Groundbreaking nature agreement at COP15
“A Christmas gift to the world’s children”

Photo: Javad Parsa / NTB
Espen Barth Eide is Norway’s minister of environment.
Negotiators at COP15 in Montreal, Canada, agree on a groundbreaking nature agreement to protect the world’s land and seas until 2030.
Espen Barth Eide, the Norwegian Minister of Environment said that this agreement is a Christmas gift to the world’s children. Praise over the agreement has come from all over the world, including from the United Nations Secretary General in his end-of-year press conference in New York on Dec. 19, 2022. “Delegates at the COP15 United Nations Biodiversity Conference in Montreal agreed on a new Global Biodiversity Framework. We are finally starting to forge a peace pact with nature. This Framework is an important step for determined diplomacy, and I urge all countries to deliver.”
The negotiations have been going on for four years, and the aim of the United Nations nature summit was to draw the work to a close by finally adopting a framework for global biodiversity – a “price agreement for nature”.
To accomplish this, for two weeks, 196 countries gathered at the conference in Montreal, Canada, which ended on Monday,19 December.
Norway has promised NOK 120 million to “kickstart” the implementation of the new agreement, but there is still a long way to go.

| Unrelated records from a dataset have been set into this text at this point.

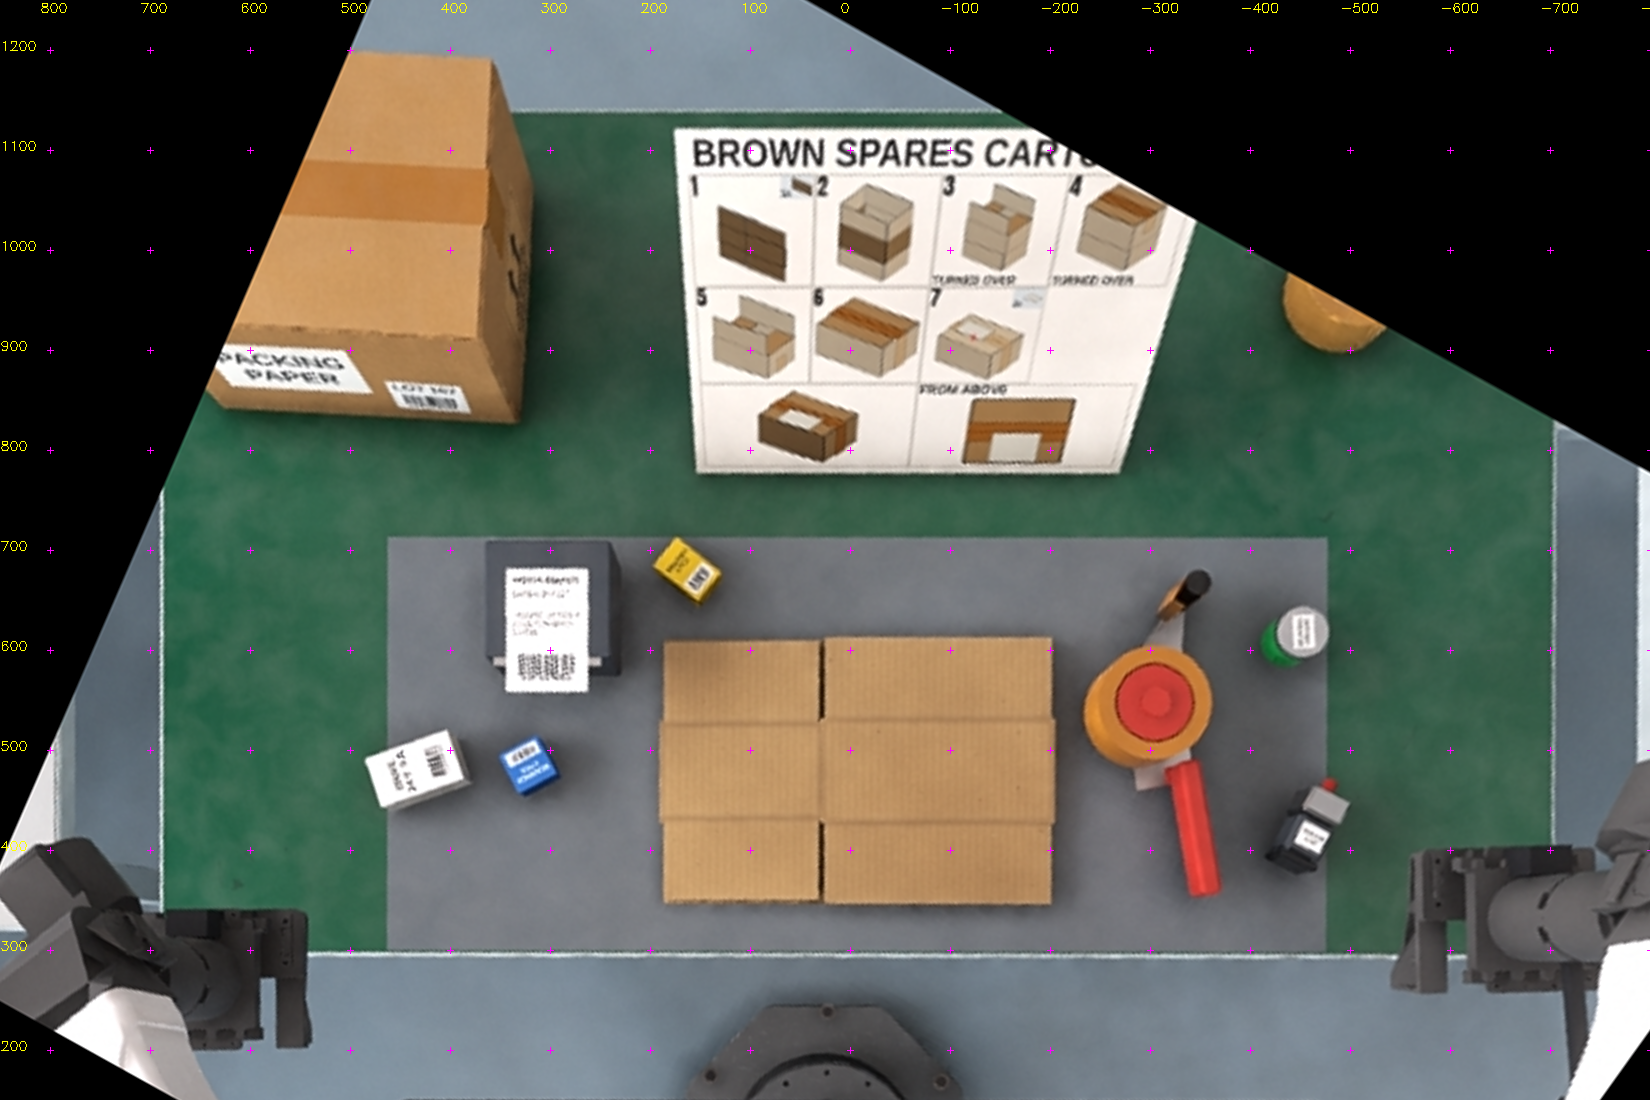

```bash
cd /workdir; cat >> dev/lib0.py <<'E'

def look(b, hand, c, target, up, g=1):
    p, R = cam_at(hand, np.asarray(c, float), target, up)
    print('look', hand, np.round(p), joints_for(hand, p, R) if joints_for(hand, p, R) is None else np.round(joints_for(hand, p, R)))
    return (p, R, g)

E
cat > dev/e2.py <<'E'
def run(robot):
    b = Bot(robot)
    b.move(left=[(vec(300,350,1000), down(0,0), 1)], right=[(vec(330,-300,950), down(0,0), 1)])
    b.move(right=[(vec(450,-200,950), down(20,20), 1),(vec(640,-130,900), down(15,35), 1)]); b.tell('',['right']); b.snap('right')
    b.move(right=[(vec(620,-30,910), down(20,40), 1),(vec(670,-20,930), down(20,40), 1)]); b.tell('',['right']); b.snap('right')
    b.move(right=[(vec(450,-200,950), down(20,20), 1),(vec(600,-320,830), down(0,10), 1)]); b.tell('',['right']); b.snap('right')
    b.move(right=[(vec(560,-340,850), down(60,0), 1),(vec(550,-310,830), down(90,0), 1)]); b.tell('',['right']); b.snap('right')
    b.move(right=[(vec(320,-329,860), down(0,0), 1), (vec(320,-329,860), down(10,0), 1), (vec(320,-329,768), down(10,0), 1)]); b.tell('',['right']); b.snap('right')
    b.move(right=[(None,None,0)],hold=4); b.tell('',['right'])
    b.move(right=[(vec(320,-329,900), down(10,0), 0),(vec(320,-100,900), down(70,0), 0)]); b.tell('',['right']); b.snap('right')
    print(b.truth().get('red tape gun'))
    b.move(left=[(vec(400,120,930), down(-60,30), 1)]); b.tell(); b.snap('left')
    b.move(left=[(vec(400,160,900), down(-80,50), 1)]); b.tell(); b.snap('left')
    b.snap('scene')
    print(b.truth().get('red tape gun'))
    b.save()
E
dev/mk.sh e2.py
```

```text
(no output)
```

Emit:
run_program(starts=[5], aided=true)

The new nature agreement also aims for at least 30 percent of the earth’s land, coastal and marine areas to be preserved and protected by 2030. Norway has been among the campaigners working to get this into the agreement. Today, only 17 percent of land areas and 10 percent of marine areas are protected.
Human rights and indigenous rights have also been central themes during the conference. The final agreement commits the parties to focus on human rights in the fight against global warming, in addition to the rights of indigenous peoples, gender and youth perspectives.
This agreement is not perfect, but it is a big step. We know that it will be revisited and tightened in the future. We now have numerical global targets for the state of nature in 2030 and 2050. Authorities, businesses and people all over the world will relate to and strive for this, stated Eide.